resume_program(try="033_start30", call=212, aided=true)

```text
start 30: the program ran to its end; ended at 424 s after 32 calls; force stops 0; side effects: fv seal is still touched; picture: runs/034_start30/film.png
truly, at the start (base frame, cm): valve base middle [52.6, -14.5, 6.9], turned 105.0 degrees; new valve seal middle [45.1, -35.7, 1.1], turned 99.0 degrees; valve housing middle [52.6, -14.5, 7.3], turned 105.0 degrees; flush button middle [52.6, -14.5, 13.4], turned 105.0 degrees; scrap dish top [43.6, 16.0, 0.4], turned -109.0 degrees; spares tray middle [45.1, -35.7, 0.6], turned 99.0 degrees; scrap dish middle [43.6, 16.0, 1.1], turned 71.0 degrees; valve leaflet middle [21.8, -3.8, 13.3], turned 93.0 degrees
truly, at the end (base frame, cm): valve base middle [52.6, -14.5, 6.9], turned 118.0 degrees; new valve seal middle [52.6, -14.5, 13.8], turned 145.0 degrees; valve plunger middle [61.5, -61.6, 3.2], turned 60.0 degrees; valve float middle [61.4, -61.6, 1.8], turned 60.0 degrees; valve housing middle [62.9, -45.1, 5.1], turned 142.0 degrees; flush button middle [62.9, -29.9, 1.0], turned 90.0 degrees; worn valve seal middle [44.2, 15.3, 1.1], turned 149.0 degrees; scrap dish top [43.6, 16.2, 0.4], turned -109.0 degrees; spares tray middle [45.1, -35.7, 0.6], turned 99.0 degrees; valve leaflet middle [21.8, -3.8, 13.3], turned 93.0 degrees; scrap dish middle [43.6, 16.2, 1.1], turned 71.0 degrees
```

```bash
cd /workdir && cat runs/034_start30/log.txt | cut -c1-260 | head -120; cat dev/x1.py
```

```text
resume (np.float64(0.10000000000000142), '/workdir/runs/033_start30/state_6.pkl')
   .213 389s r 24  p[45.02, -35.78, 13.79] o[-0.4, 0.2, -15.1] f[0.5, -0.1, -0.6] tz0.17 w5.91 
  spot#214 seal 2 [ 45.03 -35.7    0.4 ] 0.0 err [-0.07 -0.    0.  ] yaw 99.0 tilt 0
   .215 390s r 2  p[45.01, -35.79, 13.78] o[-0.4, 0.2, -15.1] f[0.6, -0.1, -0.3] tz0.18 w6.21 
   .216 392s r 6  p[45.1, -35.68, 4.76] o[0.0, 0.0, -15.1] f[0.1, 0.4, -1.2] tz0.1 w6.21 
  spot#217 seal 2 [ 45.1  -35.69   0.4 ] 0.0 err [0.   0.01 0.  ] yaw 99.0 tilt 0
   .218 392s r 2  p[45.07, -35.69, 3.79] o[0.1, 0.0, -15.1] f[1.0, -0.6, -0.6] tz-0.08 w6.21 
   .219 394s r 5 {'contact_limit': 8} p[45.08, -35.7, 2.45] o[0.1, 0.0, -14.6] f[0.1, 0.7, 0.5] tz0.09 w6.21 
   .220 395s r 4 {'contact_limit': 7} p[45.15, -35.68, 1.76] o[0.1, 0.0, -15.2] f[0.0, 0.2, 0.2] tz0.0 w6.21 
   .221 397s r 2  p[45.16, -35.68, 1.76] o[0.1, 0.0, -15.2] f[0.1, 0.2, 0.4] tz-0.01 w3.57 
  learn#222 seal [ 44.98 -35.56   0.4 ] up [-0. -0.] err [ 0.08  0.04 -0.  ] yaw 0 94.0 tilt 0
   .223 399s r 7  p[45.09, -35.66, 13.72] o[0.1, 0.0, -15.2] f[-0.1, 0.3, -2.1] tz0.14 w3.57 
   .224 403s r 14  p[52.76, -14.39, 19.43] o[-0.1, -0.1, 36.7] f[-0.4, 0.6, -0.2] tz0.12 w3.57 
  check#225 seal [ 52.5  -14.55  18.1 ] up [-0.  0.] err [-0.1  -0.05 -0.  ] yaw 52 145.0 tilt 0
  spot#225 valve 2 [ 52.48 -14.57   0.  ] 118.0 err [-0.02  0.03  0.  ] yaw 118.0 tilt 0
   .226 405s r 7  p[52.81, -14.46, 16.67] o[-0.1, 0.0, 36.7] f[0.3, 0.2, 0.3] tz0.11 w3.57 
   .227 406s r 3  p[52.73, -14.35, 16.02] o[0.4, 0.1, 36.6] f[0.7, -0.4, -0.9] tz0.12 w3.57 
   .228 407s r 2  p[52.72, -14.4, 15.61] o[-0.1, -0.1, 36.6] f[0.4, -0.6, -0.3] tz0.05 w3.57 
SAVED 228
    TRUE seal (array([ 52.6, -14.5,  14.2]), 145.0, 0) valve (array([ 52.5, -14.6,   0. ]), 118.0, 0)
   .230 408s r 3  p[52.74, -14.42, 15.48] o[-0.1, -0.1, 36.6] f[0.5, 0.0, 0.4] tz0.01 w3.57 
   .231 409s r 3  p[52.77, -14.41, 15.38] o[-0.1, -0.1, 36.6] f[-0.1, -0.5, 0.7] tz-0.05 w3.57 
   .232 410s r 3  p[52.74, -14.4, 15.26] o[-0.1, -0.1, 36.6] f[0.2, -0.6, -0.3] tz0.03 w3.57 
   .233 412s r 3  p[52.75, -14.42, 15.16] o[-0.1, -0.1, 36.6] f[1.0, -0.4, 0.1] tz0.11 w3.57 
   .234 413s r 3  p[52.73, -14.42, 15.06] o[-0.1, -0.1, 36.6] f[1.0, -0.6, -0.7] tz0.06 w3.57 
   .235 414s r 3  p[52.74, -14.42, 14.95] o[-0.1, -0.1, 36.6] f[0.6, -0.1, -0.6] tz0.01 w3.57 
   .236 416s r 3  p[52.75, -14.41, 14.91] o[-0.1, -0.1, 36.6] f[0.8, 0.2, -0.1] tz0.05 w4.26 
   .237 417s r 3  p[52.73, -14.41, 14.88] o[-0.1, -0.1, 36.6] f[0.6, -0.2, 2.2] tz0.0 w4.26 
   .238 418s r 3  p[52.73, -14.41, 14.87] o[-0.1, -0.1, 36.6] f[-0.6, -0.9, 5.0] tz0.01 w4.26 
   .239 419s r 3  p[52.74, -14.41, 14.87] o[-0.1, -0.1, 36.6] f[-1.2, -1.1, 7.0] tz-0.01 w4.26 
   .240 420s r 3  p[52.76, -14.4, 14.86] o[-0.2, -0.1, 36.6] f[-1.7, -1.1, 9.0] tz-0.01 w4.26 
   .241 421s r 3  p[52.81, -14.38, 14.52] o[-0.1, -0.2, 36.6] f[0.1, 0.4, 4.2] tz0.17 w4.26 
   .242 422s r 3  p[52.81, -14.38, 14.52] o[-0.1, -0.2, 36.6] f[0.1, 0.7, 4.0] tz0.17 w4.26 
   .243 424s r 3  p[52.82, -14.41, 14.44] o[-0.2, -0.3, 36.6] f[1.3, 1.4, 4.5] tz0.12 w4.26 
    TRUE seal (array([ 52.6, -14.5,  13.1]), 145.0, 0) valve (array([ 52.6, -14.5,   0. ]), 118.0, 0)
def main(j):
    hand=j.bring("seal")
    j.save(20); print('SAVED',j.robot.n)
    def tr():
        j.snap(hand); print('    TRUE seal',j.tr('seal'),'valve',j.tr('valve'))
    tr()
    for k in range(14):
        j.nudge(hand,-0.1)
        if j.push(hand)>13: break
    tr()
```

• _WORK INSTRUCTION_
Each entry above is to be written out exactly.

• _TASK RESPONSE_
resume_program(try="033_start30", call=212, aided=true)

```text
start 30: the program ran to its end; ended at 424 s after 32 calls; force stops 0; side effects: fv seal is still touched; picture: runs/034_start30/film.png
truly, at the start (base frame, cm): valve base middle [52.6, -14.5, 6.9], turned 105.0 degrees; new valve seal middle [45.1, -35.7, 1.1], turned 99.0 degrees; valve housing middle [52.6, -14.5, 7.3], turned 105.0 degrees; flush button middle [52.6, -14.5, 13.4], turned 105.0 degrees; scrap dish top [43.6, 16.0, 0.4], turned -109.0 degrees; spares tray middle [45.1, -35.7, 0.6], turned 99.0 degrees; scrap dish middle [43.6, 16.0, 1.1], turned 71.0 degrees; valve leaflet middle [21.8, -3.8, 13.3], turned 93.0 degrees
truly, at the end (base frame, cm): valve base middle [52.6, -14.5, 6.9], turned 118.0 degrees; new valve seal middle [52.6, -14.5, 13.8], turned 145.0 degrees; valve plunger middle [61.5, -61.6, 3.2], turned 60.0 degrees; valve float middle [61.4, -61.6, 1.8], turned 60.0 degrees; valve housing middle [62.9, -45.1, 5.1], turned 142.0 degrees; flush button middle [62.9, -29.9, 1.0], turned 90.0 degrees; worn valve seal middle [44.2, 15.3, 1.1], turned 149.0 degrees; scrap dish top [43.6, 16.2, 0.4], turned -109.0 degrees; spares tray middle [45.1, -35.7, 0.6], turned 99.0 degrees; valve leaflet middle [21.8, -3.8, 13.3], turned 93.0 degrees; scrap dish middle [43.6, 16.2, 1.1], turned 71.0 degrees
```

```bash
cd /workdir && cat runs/034_start30/log.txt | cut -c1-260 | head -120; cat dev/x1.py
```

```text
resume (np.float64(0.10000000000000142), '/workdir/runs/033_start30/state_6.pkl')
   .213 389s r 24  p[45.02, -35.78, 13.79] o[-0.4, 0.2, -15.1] f[0.5, -0.1, -0.6] tz0.17 w5.91 
  spot#214 seal 2 [ 45.03 -35.7    0.4 ] 0.0 err [-0.07 -0.    0.  ] yaw 99.0 tilt 0
   .215 390s r 2  p[45.01, -35.79, 13.78] o[-0.4, 0.2, -15.1] f[0.6, -0.1, -0.3] tz0.18 w6.21 
   .216 392s r 6  p[45.1, -35.68, 4.76] o[0.0, 0.0, -15.1] f[0.1, 0.4, -1.2] tz0.1 w6.21 
  spot#217 seal 2 [ 45.1  -35.69   0.4 ] 0.0 err [0.   0.01 0.  ] yaw 99.0 tilt 0
   .218 392s r 2  p[45.07, -35.69, 3.79] o[0.1, 0.0, -15.1] f[1.0, -0.6, -0.6] tz-0.08 w6.21 
   .219 394s r 5 {'contact_limit': 8} p[45.08, -35.7, 2.45] o[0.1, 0.0, -14.6] f[0.1, 0.7, 0.5] tz0.09 w6.21 
   .220 395s r 4 {'contact_limit': 7} p[45.15, -35.68, 1.76] o[0.1, 0.0, -15.2] f[0.0, 0.2, 0.2] tz0.0 w6.21 
   .221 397s r 2  p[45.16, -35.68, 1.76] o[0.1, 0.0, -15.2] f[0.1, 0.2, 0.4] tz-0.01 w3.57 
  learn#222 seal [ 44.98 -35.56   0.4 ] up [-0. -0.] err [ 0.08  0.04 -0.  ] yaw 0 94.0 tilt 0
   .223 399s r 7  p[45.09, -35.66, 13.72] o[0.1, 0.0, -15.2] f[-0.1, 0.3, -2.1] tz0.14 w3.57 
   .224 403s r 14  p[52.76, -14.39, 19.43] o[-0.1, -0.1, 36.7] f[-0.4, 0.6, -0.2] tz0.12 w3.57 
  check#225 seal [ 52.5  -14.55  18.1 ] up [-0.  0.] err [-0.1  -0.05 -0.  ] yaw 52 145.0 tilt 0
  spot#225 valve 2 [ 52.48 -14.57   0.  ] 118.0 err [-0.02  0.03  0.  ] yaw 118.0 tilt 0
   .226 405s r 7  p[52.81, -14.46, 16.67] o[-0.1, 0.0, 36.7] f[0.3, 0.2, 0.3] tz0.11 w3.57 
   .227 406s r 3  p[52.73, -14.35, 16.02] o[0.4, 0.1, 36.6] f[0.7, -0.4, -0.9] tz0.12 w3.57 
   .228 407s r 2  p[52.72, -14.4, 15.61] o[-0.1, -0.1, 36.6] f[0.4, -0.6, -0.3] tz0.05 w3.57 
SAVED 228
    TRUE seal (array([ 52.6, -14.5,  14.2]), 145.0, 0) valve (array([ 52.5, -14.6,   0. ]), 118.0, 0)
   .230 408s r 3  p[52.74, -14.42, 15.48] o[-0.1, -0.1, 36.6] f[0.5, 0.0, 0.4] tz0.01 w3.57 
   .231 409s r 3  p[52.77, -14.41, 15.38] o[-0.1, -0.1, 36.6] f[-0.1, -0.5, 0.7] tz-0.05 w3.57 
   .232 410s r 3  p[52.74, -14.4, 15.26] o[-0.1, -0.1, 36.6] f[0.2, -0.6, -0.3] tz0.03 w3.57 
   .233 412s r 3  p[52.75, -14.42, 15.16] o[-0.1, -0.1, 36.6] f[1.0, -0.4, 0.1] tz0.11 w3.57 
   .234 413s r 3  p[52.73, -14.42, 15.06] o[-0.1, -0.1, 36.6] f[1.0, -0.6, -0.7] tz0.06 w3.57 
   .235 414s r 3  p[52.74, -14.42, 14.95] o[-0.1, -0.1, 36.6] f[0.6, -0.1, -0.6] tz0.01 w3.57 
   .236 416s r 3  p[52.75, -14.41, 14.91] o[-0.1, -0.1, 36.6] f[0.8, 0.2, -0.1] tz0.05 w4.26 
   .237 417s r 3  p[52.73, -14.41, 14.88] o[-0.1, -0.1, 36.6] f[0.6, -0.2, 2.2] tz0.0 w4.26 
   .238 418s r 3  p[52.73, -14.41, 14.87] o[-0.1, -0.1, 36.6] f[-0.6, -0.9, 5.0] tz0.01 w4.26 
   .239 419s r 3  p[52.74, -14.41, 14.87] o[-0.1, -0.1, 36.6] f[-1.2, -1.1, 7.0] tz-0.01 w4.26 
   .240 420s r 3  p[52.76, -14.4, 14.86] o[-0.2, -0.1, 36.6] f[-1.7, -1.1, 9.0] tz-0.01 w4.26 
   .241 421s r 3  p[52.81, -14.38, 14.52] o[-0.1, -0.2, 36.6] f[0.1, 0.4, 4.2] tz0.17 w4.26 
   .242 422s r 3  p[52.81, -14.38, 14.52] o[-0.1, -0.2, 36.6] f[0.1, 0.7, 4.0] tz0.17 w4.26 
   .243 424s r 3  p[52.82, -14.41, 14.44] o[-0.2, -0.3, 36.6] f[1.3, 1.4, 4.5] tz0.12 w4.26 
    TRUE seal (array([ 52.6, -14.5,  13.1]), 145.0, 0) valve (array([ 52.6, -14.5,   0. ]), 118.0, 0)
def main(j):
    hand=j.bring("seal")
    j.save(20); print('SAVED',j.robot.n)
    def tr():
        j.snap(hand); print('    TRUE seal',j.tr('seal'),'valve',j.tr('valve'))
    tr()
    for k in range(14):
        j.nudge(hand,-0.1)
        if j.push(hand)>13: break
    tr()
```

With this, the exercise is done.